A simple, recently observed generalization of the classical Singleton bound to list-decoding asserts that rate $R$ codes are not list-decodable using list-size $L$ beyond an error fraction $\frac{L}{L+1} (1-R)$ (the Singleton bound being the case of $L=1$, i.e., unique decoding). We prove that in order to approach this bound for any fixed $L >1$, one needs exponential alphabets. Specifically, for every $L>1$ and $R\in(0,1)$, if a rate $R$ code can be list-of-$L$ decoded up to error fraction $\frac{L}{L+1} (1-R -\varepsilon)$, then its alphabet must have size at least $\exp(\Omega_{L,R}(1/\varepsilon))$. This is in sharp contrast to the situation for unique decoding where certain families of rate $R$ algebraic-geometry (AG) codes over an alphabet of size $O(1/\varepsilon^2)$ are unique-decodable up to error fraction $(1-R-\varepsilon)/2$. Our bounds hold even for subconstant $\varepsilon\ge 1/n$, implying that any code exactly achieving the $L$-th generalized Singleton bound requires alphabet size $2^{\Omega_{L,R}(n)}$. Previously this was only known only for $L=2$ under the additional assumptions that the code is both linear and MDS. Our lower bound is tight up to constant factors in the exponent -- with high probability random codes (or, as shown recently, even random linear codes) over $\exp(O_L(1/\varepsilon))$-sized alphabets, can be list-of-$L$ decoded up to error fraction $\frac{L}{L+1} (1-R -\varepsilon)$.

翻译：最近观察到的一个经典Singleton界到列表解码的简单推广表明：速率为$R$的码在列表大小$L$下，无法在超过错误率$\frac{L}{L+1} (1-R)$时进行列表解码（Singleton界对应$L=1$的特殊情况，即唯一解码）。
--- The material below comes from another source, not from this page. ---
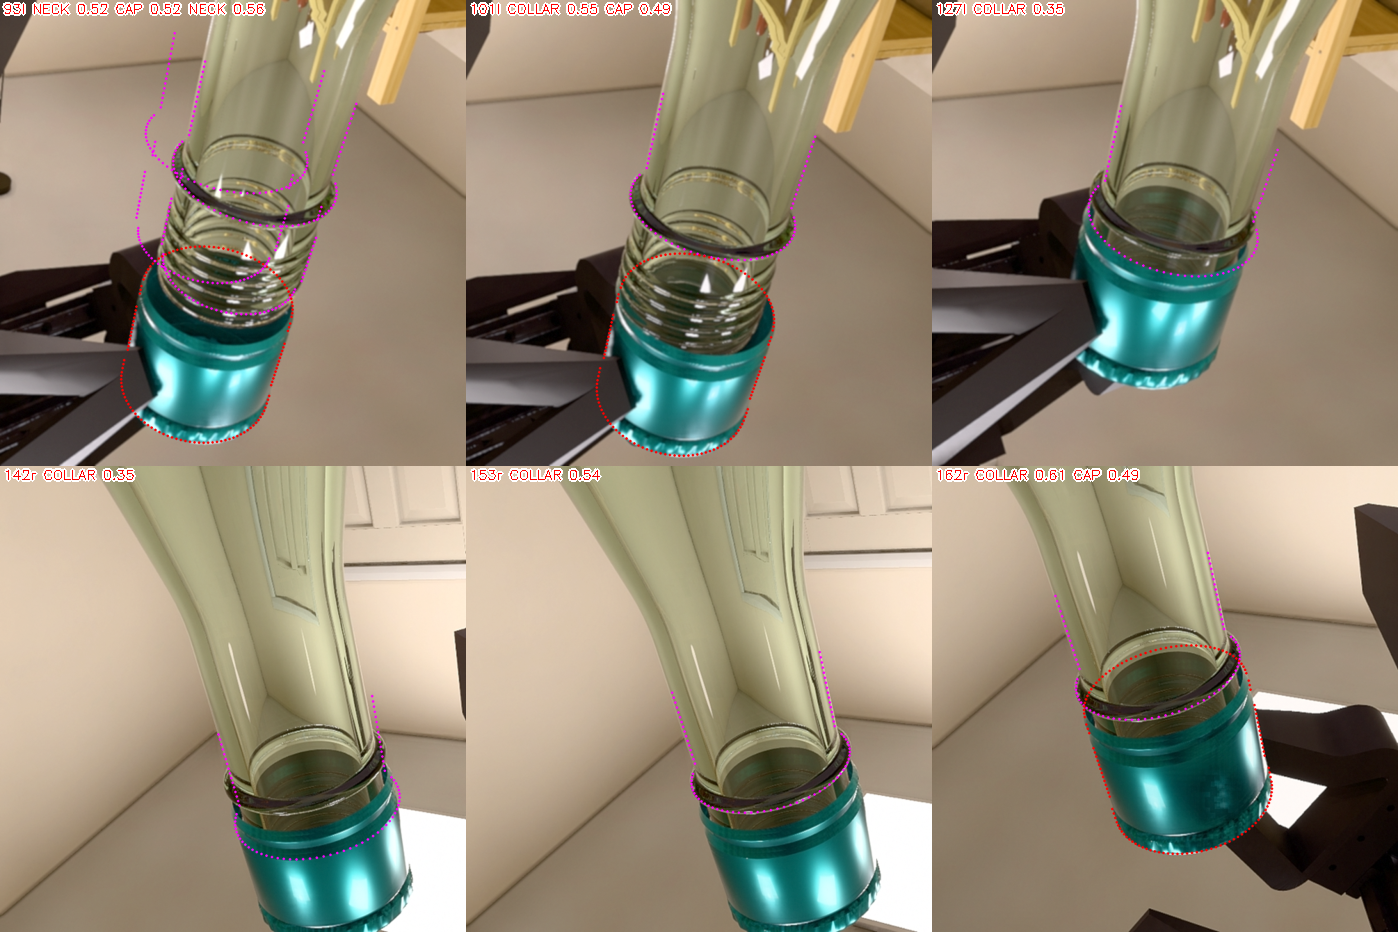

我们证明，对于任意固定的$L>1$，要逼近该界需要指数级的字母表。具体而言，对于每个$L>1$和$R\in(0,1)$，如果一个速率为$R$的码能够以列表大小$L$在错误率$\frac{L}{L+1} (1-R -\varepsilon)$内被解码，则其字母表大小至少为$\exp(\Omega_{L,R}(1/\varepsilon))$。这与唯一解码的情况形成鲜明对比，在唯一解码中，某些速率为$R$的代数几何（AG）码族使用大小为$O(1/\varepsilon^2)$的字母表可以在错误率$(1-R-\varepsilon)/2$内实现唯一解码。我们的界甚至对亚常数$\varepsilon\ge 1/n$也成立，这意味着任何精确达到第$L$个广义Singleton界的码都需要字母表大小$2^{\Omega_{L,R}(n)}$。此前，这一结论仅在$L=2$且附加假设码是线性且MDS的情况下已知。我们的下界在指数中常数因子意义下是紧的——在大小为$\exp(O_L(1/\varepsilon))$的字母表上，高概率随机码（或如最近所示，甚至随机线性码）可以在错误率$\frac{L}{L+1} (1-R -\varepsilon)$内以列表大小$L$进行解码。